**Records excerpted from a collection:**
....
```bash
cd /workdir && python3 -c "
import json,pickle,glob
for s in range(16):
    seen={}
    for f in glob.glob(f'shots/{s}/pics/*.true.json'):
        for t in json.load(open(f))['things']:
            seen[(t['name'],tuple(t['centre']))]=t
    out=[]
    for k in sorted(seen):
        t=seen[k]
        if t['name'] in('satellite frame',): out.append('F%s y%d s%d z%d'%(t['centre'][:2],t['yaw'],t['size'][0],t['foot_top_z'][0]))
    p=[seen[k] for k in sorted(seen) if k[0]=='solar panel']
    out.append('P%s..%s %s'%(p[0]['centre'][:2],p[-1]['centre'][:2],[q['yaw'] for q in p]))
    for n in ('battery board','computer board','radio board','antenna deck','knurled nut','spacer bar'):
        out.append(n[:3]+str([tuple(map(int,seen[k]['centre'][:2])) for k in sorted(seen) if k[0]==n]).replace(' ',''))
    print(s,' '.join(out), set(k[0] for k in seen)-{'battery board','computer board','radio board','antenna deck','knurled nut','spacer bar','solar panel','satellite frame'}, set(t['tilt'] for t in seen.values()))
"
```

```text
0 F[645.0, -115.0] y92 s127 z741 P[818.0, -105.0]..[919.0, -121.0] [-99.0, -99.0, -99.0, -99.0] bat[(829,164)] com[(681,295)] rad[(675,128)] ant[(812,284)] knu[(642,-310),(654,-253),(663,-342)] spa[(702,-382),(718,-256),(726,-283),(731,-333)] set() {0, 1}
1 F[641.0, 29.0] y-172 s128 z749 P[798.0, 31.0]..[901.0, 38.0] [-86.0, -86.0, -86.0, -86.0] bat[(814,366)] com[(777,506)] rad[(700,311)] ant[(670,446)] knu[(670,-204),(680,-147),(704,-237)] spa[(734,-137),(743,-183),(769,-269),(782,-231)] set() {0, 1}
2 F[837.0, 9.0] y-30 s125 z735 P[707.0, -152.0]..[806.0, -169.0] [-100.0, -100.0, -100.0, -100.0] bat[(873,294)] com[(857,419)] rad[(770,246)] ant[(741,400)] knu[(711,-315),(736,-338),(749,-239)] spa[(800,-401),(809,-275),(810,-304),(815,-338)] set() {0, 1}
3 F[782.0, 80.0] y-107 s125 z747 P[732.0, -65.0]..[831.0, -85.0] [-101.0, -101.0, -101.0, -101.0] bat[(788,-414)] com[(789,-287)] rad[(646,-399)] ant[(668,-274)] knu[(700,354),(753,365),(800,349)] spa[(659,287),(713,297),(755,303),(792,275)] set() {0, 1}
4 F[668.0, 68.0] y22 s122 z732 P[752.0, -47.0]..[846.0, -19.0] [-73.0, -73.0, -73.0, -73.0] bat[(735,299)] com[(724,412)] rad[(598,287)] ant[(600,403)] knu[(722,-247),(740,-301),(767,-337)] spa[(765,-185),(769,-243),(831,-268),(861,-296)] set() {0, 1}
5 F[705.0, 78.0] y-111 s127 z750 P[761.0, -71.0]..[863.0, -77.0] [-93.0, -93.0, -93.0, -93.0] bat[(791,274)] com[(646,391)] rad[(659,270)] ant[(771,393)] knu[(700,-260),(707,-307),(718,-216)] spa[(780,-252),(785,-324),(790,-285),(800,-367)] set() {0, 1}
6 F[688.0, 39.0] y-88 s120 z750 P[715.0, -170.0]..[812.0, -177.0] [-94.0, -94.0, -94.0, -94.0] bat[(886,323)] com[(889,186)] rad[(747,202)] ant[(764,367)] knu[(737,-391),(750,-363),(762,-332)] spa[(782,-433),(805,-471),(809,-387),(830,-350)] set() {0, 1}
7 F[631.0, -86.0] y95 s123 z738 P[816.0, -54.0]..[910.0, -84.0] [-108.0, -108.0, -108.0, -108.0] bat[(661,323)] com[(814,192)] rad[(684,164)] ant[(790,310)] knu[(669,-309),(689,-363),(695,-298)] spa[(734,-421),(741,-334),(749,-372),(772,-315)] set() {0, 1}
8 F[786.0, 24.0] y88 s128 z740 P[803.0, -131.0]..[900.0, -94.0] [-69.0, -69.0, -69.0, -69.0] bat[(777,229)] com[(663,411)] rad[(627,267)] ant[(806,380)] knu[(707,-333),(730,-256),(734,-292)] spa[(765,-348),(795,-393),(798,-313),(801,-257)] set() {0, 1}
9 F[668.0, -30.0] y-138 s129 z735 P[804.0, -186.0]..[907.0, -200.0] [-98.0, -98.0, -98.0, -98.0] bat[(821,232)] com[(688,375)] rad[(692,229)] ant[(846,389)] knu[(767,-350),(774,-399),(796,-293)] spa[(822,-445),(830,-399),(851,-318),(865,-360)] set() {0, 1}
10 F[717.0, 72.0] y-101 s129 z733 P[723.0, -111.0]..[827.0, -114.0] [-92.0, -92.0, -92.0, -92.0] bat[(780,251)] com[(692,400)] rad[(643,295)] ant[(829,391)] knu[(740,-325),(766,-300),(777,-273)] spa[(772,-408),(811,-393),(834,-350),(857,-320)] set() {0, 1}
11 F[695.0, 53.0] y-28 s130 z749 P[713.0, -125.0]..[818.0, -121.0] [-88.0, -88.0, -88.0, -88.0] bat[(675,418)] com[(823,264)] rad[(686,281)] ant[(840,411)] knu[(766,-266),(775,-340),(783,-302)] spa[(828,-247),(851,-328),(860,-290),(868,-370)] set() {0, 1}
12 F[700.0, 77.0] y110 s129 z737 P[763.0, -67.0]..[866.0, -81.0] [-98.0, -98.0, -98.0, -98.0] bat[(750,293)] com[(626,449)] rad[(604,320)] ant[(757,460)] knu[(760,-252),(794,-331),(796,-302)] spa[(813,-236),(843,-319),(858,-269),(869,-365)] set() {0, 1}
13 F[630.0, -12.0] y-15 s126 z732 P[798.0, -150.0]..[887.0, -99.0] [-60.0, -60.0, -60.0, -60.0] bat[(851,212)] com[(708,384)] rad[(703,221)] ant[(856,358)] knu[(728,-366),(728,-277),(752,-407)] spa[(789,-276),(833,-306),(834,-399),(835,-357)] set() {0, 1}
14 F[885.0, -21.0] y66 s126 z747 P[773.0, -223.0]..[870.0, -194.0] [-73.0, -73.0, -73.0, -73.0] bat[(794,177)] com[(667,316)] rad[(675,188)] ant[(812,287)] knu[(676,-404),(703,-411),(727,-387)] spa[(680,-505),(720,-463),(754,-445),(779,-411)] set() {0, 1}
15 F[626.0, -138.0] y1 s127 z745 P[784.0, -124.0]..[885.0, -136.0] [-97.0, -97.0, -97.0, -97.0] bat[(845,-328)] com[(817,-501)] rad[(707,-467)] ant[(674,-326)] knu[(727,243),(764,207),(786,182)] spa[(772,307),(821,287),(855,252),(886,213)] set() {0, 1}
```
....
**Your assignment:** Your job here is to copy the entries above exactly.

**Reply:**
```bash
cd /workdir && python3 -c "
import json,pickle,glob
for s in range(16):
    seen={}
    for f in glob.glob(f'shots/{s}/pics/*.true.json'):
        for t in json.load(open(f))['things']:
            seen[(t['name'],tuple(t['centre']))]=t
    out=[]
    for k in sorted(seen):
        t=seen[k]
        if t['name'] in('satellite frame',): out.append('F%s y%d s%d z%d'%(t['centre'][:2],t['yaw'],t['size'][0],t['foot_top_z'][0]))
    p=[seen[k] for k in sorted(seen) if k[0]=='solar panel']
    out.append('P%s..%s %s'%(p[0]['centre'][:2],p[-1]['centre'][:2],[q['yaw'] for q in p]))
    for n in ('battery board','computer board','radio board','antenna deck','knurled nut','spacer bar'):
        out.append(n[:3]+str([tuple(map(int,seen[k]['centre'][:2])) for k in sorted(seen) if k[0]==n]).replace(' ',''))
    print(s,' '.join(out), set(k[0] for k in seen)-{'battery board','computer board','radio board','antenna deck','knurled nut','spacer bar','solar panel','satellite frame'}, set(t['tilt'] for t in seen.values()))
"
```

```text
0 F[645.0, -115.0] y92 s127 z741 P[818.0, -105.0]..[919.0, -121.0] [-99.0, -99.0, -99.0, -99.0] bat[(829,164)] com[(681,295)] rad[(675,128)] ant[(812,284)] knu[(642,-310),(654,-253),(663,-342)] spa[(702,-382),(718,-256),(726,-283),(731,-333)] set() {0, 1}
1 F[641.0, 29.0] y-172 s128 z749 P[798.0, 31.0]..[901.0, 38.0] [-86.0, -86.0, -86.0, -86.0] bat[(814,366)] com[(777,506)] rad[(700,311)] ant[(670,446)] knu[(670,-204),(680,-147),(704,-237)] spa[(734,-137),(743,-183),(769,-269),(782,-231)] set() {0, 1}
2 F[837.0, 9.0] y-30 s125 z735 P[707.0, -152.0]..[806.0, -169.0] [-100.0, -100.0, -100.0, -100.0] bat[(873,294)] com[(857,419)] rad[(770,246)] ant[(741,400)] knu[(711,-315),(736,-338),(749,-239)] spa[(800,-401),(809,-275),(810,-304),(815,-338)] set() {0, 1}
3 F[782.0, 80.0] y-107 s125 z747 P[732.0, -65.0]..[831.0, -85.0] [-101.0, -101.0, -101.0, -101.0] bat[(788,-414)] com[(789,-287)] rad[(646,-399)] ant[(668,-274)] knu[(700,354),(753,365),(800,349)] spa[(659,287),(713,297),(755,303),(792,275)] set() {0, 1}
4 F[668.0, 68.0] y22 s122 z732 P[752.0, -47.0]..[846.0, -19.0] [-73.0, -73.0, -73.0, -73.0] bat[(735,299)] com[(724,412)] rad[(598,287)] ant[(600,403)] knu[(722,-247),(740,-301),(767,-337)] spa[(765,-185),(769,-243),(831,-268),(861,-296)] set() {0, 1}
5 F[705.0, 78.0] y-111 s127 z750 P[761.0, -71.0]..[863.0, -77.0] [-93.0, -93.0, -93.0, -93.0] bat[(791,274)] com[(646,391)] rad[(659,270)] ant[(771,393)] knu[(700,-260),(707,-307),(718,-216)] spa[(780,-252),(785,-324),(790,-285),(800,-367)] set() {0, 1}
6 F[688.0, 39.0] y-88 s120 z750 P[715.0, -170.0]..[812.0, -177.0] [-94.0, -94.0, -94.0, -94.0] bat[(886,323)] com[(889,186)] rad[(747,202)] ant[(764,367)] knu[(737,-391),(750,-363),(762,-332)] spa[(782,-433),(805,-471),(809,-387),(830,-350)] set() {0, 1}
7 F[631.0, -86.0] y95 s123 z738 P[816.0, -54.0]..[910.0, -84.0] [-108.0, -108.0, -108.0, -108.0] bat[(661,323)] com[(814,192)] rad[(684,164)] ant[(790,310)] knu[(669,-309),(689,-363),(695,-298)] spa[(734,-421),(741,-334),(749,-372),(772,-315)] set() {0, 1}
8 F[786.0, 24.0] y88 s128 z740 P[803.0, -131.0]..[900.0, -94.0] [-69.0, -69.0, -69.0, -69.0] bat[(777,229)] com[(663,411)] rad[(627,267)] ant[(806,380)] knu[(707,-333),(730,-256),(734,-292)] spa[(765,-348),(795,-393),(798,-313),(801,-257)] set() {0, 1}
9 F[668.0, -30.0] y-138 s129 z735 P[804.0, -186.0]..[907.0, -200.0] [-98.0, -98.0, -98.0, -98.0] bat[(821,232)] com[(688,375)] rad[(692,229)] ant[(846,389)] knu[(767,-350),(774,-399),(796,-293)] spa[(822,-445),(830,-399),(851,-318),(865,-360)] set() {0, 1}
10 F[717.0, 72.0] y-101 s129 z733 P[723.0, -111.0]..[827.0, -114.0] [-92.0, -92.0, -92.0, -92.0] bat[(780,251)] com[(692,400)] rad[(643,295)] ant[(829,391)] knu[(740,-325),(766,-300),(777,-273)] spa[(772,-408),(811,-393),(834,-350),(857,-320)] set() {0, 1}
11 F[695.0, 53.0] y-28 s130 z749 P[713.0, -125.0]..[818.0, -121.0] [-88.0, -88.0, -88.0, -88.0] bat[(675,418)] com[(823,264)] rad[(686,281)] ant[(840,411)] knu[(766,-266),(775,-340),(783,-302)] spa[(828,-247),(851,-328),(860,-290),(868,-370)] set() {0, 1}
12 F[700.0, 77.0] y110 s129 z737 P[763.0, -67.0]..[866.0, -81.0] [-98.0, -98.0, -98.0, -98.0] bat[(750,293)] com[(626,449)] rad[(604,320)] ant[(757,460)] knu[(760,-252),(794,-331),(796,-302)] spa[(813,-236),(843,-319),(858,-269),(869,-365)] set() {0, 1}
13 F[630.0, -12.0] y-15 s126 z732 P[798.0, -150.0]..[887.0, -99.0] [-60.0, -60.0, -60.0, -60.0] bat[(851,212)] com[(708,384)] rad[(703,221)] ant[(856,358)] knu[(728,-366),(728,-277),(752,-407)] spa[(789,-276),(833,-306),(834,-399),(835,-357)] set() {0, 1}
14 F[885.0, -21.0] y66 s126 z747 P[773.0, -223.0]..[870.0, -194.0] [-73.0, -73.0, -73.0, -73.0] bat[(794,177)] com[(667,316)] rad[(675,188)] ant[(812,287)] knu[(676,-404),(703,-411),(727,-387)] spa[(680,-505),(720,-463),(754,-445),(779,-411)] set() {0, 1}
15 F[626.0, -138.0] y1 s127 z745 P[784.0, -124.0]..[885.0, -136.0] [-97.0, -97.0, -97.0, -97.0] bat[(845,-328)] com[(817,-501)] rad[(707,-467)] ant[(674,-326)] knu[(727,243),(764,207),(786,182)] spa[(772,307),(821,287),(855,252),(886,213)] set() {0, 1}
```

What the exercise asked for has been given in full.